Previous studies have shown that the GDP-fucose:N-acetylglucosaminide 3-alpha-L-fucosyltransferase (alpha (1,3) fucosyltransferase (Fuc-T)) activities expressed by the Chinese hamster ovary cell mutants LEC11 (Fuc-TI) and LEC12 (Fuc-TII) are different enzymes and indicated that Fuc-TI might act on sialylated lactosamine sequences (Campbell, C., and Stanley, P. (1984) J. Biol.
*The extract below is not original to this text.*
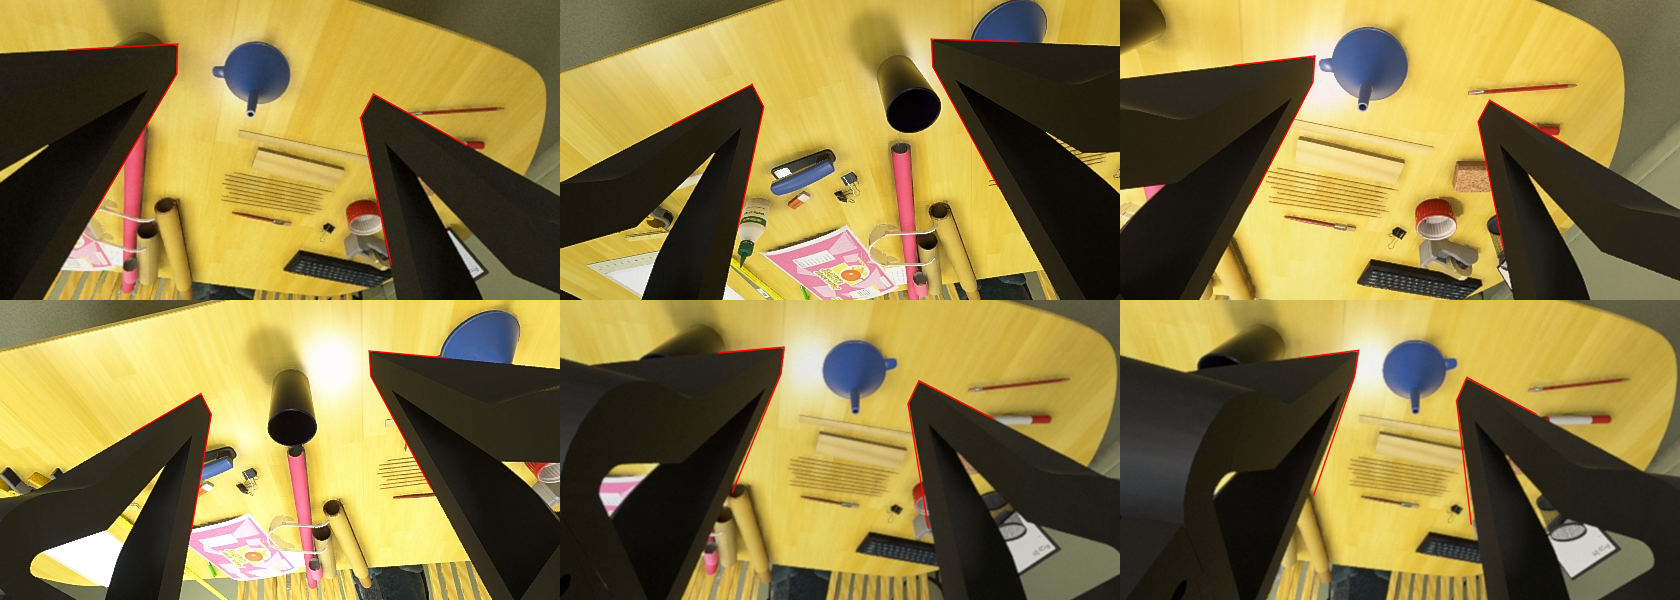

Chem. 259, 11208-11214). In this paper we show that CSLEX-1, a monoclonal antibody specific for NeuNac alpha (2,3)Gal beta (1,4)(Fuc alpha (1,3))GlcNAc beta 1 sequences, bound to LEC11 cells but not to LEC12 cells. Direct evidence that Fuc-TI could act on sialylated substrates was sought with a series of glycolipid acceptors. Optimal assay conditions in crude cell extracts were determined with nLc4, a glycolipid which accepted fucose with both Fuc-TI and Fuc-TII to generate the Lex antigenic determinant. The two enzymes differed in their detergent sensitivities, pH optima, Mn2+ requirements, and apparent Km values for nLc4. When sialylated glycolipids were examined as substrates, Fuc-TI added fucose to IV3NeuNAcnLc4 but not to IV6NeuNAcnLc4, whereas Fuc-TII was unable to utilize either glycolipid as a substrate. Further studies showed that Fuc-TI and Fuc-TII possess novel specificities for glycolipids containing two lactosamine sequences as potential fucose acceptors. Fuc-TI exhibited good activities with VI3NeuNAcnLc6 and VI6NeuNAcnLc6 whereas Fuc-TII had very low activity with both substrates. Glycosidase digestions of the labeled products showed that Fuc-TI added fucose primarily to the internal N-acetylglucosamine of both glycolipids. The same preference for the internal N-acetylglucosamine was shown by Fuc-TI when nLc6 was the acceptor. In contrast, Fuc-TII preferred to transfer fucose to the external acceptor site of nLc6, consistent with the low activities of Fuc-TII with sialylated nLc6 derivatives. Thus the two enzymes preferentially add fucose to different N-acetylglucosamines in the same substrate, nLc6. This indicates that the biosynthetic pathway for fucosylation of polylactosamine sequences in glycolipids and glycoproteins will vary depending upon the particular alpha (1,3)fucosyltransferase present.
先前的研究表明,中国仓鼠卵巢细胞突变体LEC11(Fuc-TI)和LEC12(Fuc-TII)所表达的GDP-岩藻糖:N-乙酰葡糖胺3-α-L-岩藻糖基转移酶(α(1,3)岩藻糖基转移酶(Fuc-T))活性是不同的酶,并表明Fuc-TI可能作用于唾液酸化乳糖胺序列(坎贝尔,C.,和斯坦利,P.(1984年)《生物化学杂志》259,11208 - 11214)。在本文中,我们表明,CSLEX-1,一种对NeuNacα(2,3)Galβ(1,4)(Fucα(1,3))GlcNAcβ1序列具有特异性的单克隆抗体,与LEC11细胞结合,但不与LEC12细胞结合。我们使用一系列糖脂受体来寻找Fuc-TI可以作用于唾液酸化底物的直接证据。用nLc4(一种糖脂,Fuc-TI和Fuc-TII都能将岩藻糖加到其上以产生Lex抗原决定簇)来确定粗细胞提取物中的最佳测定条件。这两种酶在去污剂敏感性、最适pH、对Mn2+的需求以及对nLc4的表观Km值方面有所不同。当检查唾液酸化糖脂作为底物时,Fuc-TI将岩藻糖加到IV3NeuNAcnLc4上,但不加到IV6NeuNAcnLc4上,而Fuc-TII不能利用这两种糖脂作为底物。进一步的研究表明,Fuc-TI和Fuc-TII对含有两个乳糖胺序列作为潜在岩藻糖受体的糖脂具有新的特异性。Fuc-TI对VI3NeuNAcnLc6和VI6NeuNAcnLc6表现出良好的活性,而Fuc-TII对这两种底物的活性都非常低。对标记产物的糖苷酶消化表明,Fuc-TI主要将岩藻糖加到两种糖脂的内部N-乙酰葡糖胺上。当nLc6作为受体时,Fuc-TI对内部N-乙酰葡糖胺也表现出相同的偏好。相比之下,Fuc-TII更倾向于将岩藻糖转移到nLc6的外部受体位点,这与Fuc-TII对唾液酸化nLc6衍生物的低活性一致。因此,这两种酶优先将岩藻糖加到同一底物nLc6的不同N-乙酰葡糖胺上。这表明糖脂和糖蛋白中多乳糖胺序列的岩藻糖基化生物合成途径将因存在的特定α(1,3)岩藻糖基转移酶而有所不同。